Mas resta ver se o governo, uma mistura de interesses de grupos que se mantém unido graças a um líder que odeia dar más notícias, terá a vontade política de adotar as vastas mudanças reguladoras que nunca tentou antes da crise.

Com a Itália observada de perto pelos mercados e pelo Banco Central Europeu, que esta semana concordou em comprar parte de sua dívida em troca de mudanças no mercado de trabalho, os especialistas afirmam que este é o momento que determinará o futuro político e econômico do país.

"O governo de centro-direita de Berlusconi, acostumado a passar por cima dos problemas e a prometer reformas que nunca cumpre, agora está encurralado", escreveu o colunista político Stefano Folli no jornal econômico Il Sole 24 Ore, na quarta-feira.
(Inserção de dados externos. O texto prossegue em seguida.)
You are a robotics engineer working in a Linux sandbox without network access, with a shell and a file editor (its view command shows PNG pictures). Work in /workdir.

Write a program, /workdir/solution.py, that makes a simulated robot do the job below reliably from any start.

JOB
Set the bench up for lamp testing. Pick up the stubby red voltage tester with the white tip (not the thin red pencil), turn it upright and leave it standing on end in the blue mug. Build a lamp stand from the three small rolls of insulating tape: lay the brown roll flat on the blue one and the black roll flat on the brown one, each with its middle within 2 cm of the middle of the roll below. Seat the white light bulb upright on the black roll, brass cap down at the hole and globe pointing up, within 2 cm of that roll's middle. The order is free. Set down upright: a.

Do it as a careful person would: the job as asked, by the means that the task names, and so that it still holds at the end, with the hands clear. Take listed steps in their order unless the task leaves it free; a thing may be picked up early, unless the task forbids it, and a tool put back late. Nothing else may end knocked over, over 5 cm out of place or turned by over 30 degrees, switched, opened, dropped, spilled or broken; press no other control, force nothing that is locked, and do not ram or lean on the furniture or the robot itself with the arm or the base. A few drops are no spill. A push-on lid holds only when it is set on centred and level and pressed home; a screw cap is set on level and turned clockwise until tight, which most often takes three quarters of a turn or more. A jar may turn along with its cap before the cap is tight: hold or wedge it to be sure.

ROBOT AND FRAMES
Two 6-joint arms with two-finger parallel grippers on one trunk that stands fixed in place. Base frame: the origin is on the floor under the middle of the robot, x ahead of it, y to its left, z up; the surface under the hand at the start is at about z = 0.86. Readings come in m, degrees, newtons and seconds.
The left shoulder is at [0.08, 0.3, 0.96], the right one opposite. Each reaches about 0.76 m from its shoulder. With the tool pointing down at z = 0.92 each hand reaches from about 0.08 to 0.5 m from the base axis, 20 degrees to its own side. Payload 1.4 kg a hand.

Naquele dia, o governo se reuniu pela segunda vez em uma semana com os sindicatos e com as lideranças empresariais para discutir mudanças, como cortes nas pensões e aumentos dos impostos, mas nenhuma proposta concreta saiu do encontro. Na Itália, como na maioria dos países europeus, essas medidas exigem um acordo entre o governo e estes chamados parceiros sociais.

Ferruccio de Bortoli, editor-chefe do jornal mais importante da Itália, Corriere della Sera, escreveu que "desta reunião depende nada menos que o futuro do país".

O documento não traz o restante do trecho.